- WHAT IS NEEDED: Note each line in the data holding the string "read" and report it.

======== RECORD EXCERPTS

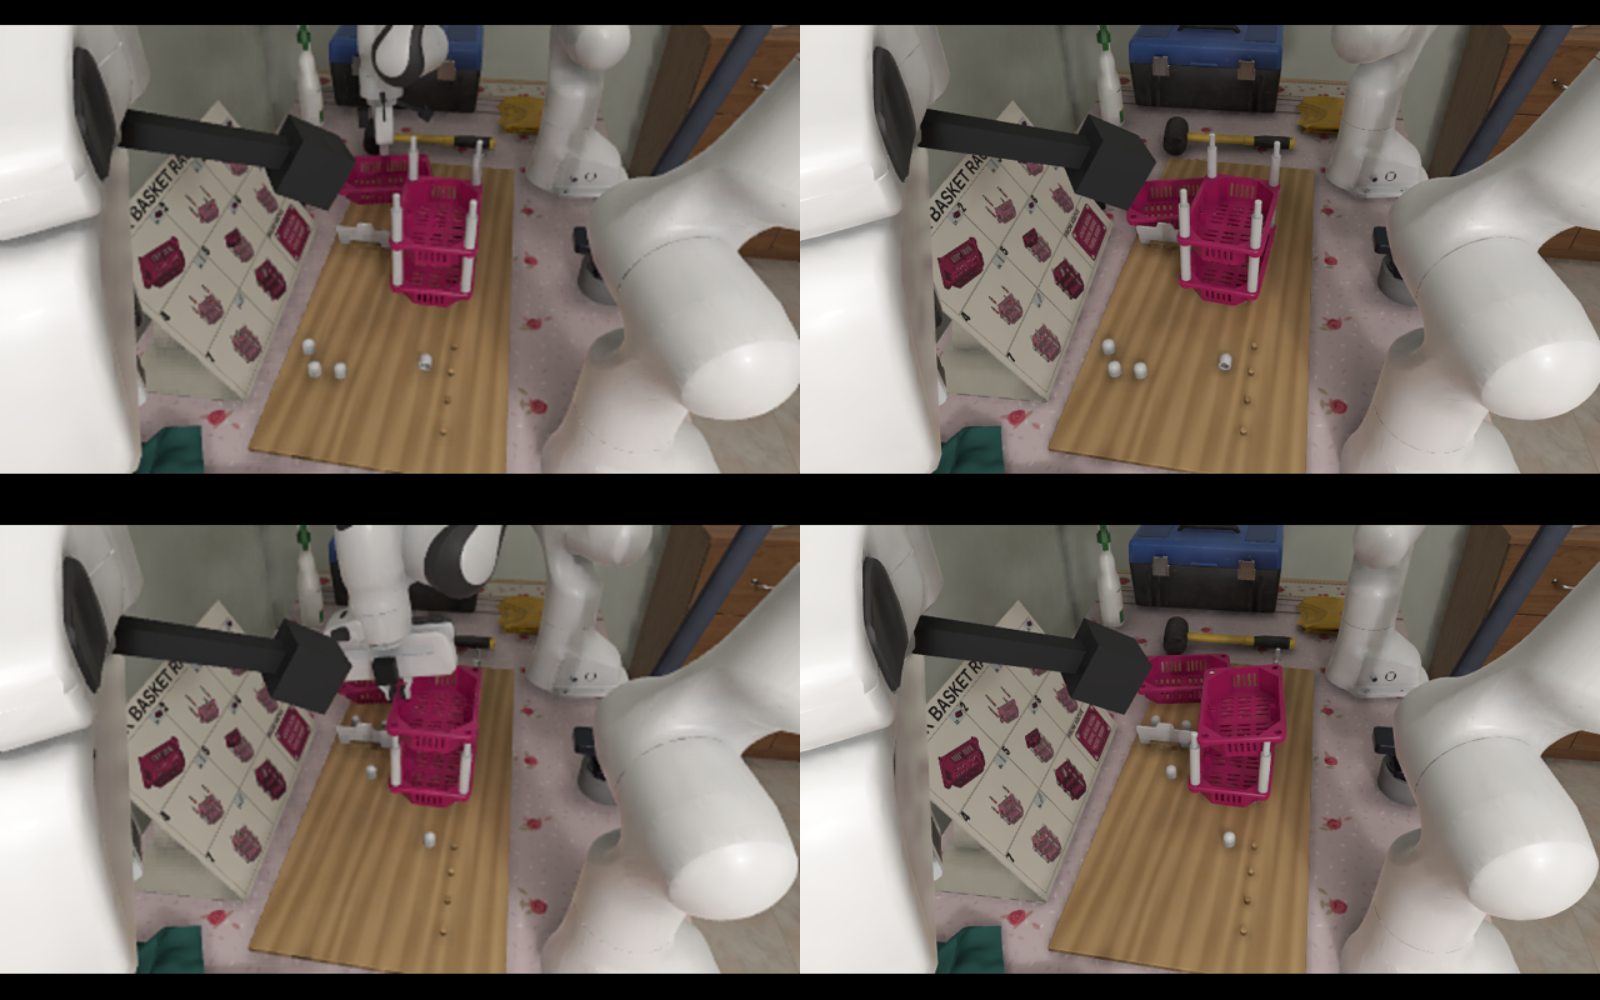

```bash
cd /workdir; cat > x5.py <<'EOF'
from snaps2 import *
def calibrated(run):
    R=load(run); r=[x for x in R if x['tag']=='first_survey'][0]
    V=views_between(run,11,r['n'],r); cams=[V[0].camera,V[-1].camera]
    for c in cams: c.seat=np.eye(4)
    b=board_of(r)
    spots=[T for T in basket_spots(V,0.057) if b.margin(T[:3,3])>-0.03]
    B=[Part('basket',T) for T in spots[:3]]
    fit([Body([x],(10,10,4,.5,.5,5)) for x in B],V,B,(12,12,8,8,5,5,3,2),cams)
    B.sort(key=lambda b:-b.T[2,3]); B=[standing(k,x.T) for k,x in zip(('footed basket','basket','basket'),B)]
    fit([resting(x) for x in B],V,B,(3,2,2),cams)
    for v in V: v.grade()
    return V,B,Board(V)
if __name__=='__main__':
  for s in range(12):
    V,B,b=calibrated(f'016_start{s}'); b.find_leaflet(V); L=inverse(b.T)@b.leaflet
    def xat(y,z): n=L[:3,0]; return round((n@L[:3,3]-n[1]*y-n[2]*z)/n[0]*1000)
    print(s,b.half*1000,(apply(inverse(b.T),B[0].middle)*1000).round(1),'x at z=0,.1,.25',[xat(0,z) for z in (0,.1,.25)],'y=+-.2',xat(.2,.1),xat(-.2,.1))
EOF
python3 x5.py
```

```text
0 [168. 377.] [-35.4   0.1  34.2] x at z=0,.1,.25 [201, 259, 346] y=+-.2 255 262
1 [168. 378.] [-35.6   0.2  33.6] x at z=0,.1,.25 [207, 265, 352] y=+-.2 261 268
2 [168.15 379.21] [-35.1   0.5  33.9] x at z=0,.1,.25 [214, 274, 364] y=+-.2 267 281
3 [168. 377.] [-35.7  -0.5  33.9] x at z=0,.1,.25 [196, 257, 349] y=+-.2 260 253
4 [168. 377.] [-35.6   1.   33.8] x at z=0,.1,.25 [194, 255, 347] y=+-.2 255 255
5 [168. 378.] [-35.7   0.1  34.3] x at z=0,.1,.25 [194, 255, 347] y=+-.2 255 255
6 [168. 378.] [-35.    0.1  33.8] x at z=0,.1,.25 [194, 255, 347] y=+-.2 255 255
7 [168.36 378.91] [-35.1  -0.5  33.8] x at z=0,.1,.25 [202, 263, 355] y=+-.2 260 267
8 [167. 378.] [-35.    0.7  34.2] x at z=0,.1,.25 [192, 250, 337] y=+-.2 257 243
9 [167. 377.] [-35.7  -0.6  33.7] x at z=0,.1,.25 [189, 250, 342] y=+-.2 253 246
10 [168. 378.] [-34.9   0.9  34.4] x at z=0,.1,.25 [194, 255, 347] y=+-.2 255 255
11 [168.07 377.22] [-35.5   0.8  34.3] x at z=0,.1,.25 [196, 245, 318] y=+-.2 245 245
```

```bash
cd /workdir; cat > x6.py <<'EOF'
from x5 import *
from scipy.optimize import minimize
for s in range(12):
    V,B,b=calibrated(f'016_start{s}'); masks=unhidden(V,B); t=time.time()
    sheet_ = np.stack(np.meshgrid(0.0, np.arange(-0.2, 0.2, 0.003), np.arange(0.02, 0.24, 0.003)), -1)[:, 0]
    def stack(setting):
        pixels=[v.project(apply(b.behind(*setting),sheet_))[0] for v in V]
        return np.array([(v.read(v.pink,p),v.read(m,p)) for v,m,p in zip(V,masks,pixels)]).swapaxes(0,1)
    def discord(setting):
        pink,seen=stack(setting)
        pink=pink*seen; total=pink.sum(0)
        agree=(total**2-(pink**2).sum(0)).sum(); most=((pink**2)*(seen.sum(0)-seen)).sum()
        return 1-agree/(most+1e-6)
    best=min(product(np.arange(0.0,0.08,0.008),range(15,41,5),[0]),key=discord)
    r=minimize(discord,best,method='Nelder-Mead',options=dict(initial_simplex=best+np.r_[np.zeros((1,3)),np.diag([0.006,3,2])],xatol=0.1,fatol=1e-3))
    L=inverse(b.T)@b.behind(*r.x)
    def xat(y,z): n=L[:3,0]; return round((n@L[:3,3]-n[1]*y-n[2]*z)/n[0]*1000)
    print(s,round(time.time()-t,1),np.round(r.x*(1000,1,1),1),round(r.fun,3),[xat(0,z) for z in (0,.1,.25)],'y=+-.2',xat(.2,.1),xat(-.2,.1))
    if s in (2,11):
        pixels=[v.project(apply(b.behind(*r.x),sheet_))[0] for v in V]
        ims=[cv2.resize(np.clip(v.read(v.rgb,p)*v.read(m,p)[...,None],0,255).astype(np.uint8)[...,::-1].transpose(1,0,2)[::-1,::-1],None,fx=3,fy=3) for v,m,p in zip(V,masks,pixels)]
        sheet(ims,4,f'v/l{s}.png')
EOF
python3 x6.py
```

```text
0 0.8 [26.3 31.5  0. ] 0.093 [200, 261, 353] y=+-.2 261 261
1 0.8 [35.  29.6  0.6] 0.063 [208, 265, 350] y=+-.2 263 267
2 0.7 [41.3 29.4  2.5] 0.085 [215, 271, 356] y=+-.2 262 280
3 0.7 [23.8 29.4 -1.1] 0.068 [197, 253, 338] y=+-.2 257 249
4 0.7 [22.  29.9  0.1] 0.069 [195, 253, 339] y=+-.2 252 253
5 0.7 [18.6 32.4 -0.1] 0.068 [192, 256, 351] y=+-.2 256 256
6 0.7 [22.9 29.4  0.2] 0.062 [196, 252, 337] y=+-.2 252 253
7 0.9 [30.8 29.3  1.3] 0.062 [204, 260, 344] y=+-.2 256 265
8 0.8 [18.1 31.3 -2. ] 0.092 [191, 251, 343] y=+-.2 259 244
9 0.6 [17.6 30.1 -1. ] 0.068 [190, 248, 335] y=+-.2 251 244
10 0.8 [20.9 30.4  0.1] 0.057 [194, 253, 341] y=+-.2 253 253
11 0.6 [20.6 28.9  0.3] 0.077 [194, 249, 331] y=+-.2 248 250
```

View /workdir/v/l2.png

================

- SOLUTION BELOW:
        return np.array([(v.read(v.pink,p),v.read(m,p)) for v,m,p in zip(V,masks,pixels)]).swapaxes(0,1)
        ims=[cv2.resize(np.clip(v.read(v.rgb,p)*v.read(m,p)[...,None],0,255).astype(np.uint8)[...,::-1].transpose(1,0,2)[::-1,::-1],None,fx=3,fy=3) for v,m,p in zip(V,masks,pixels)]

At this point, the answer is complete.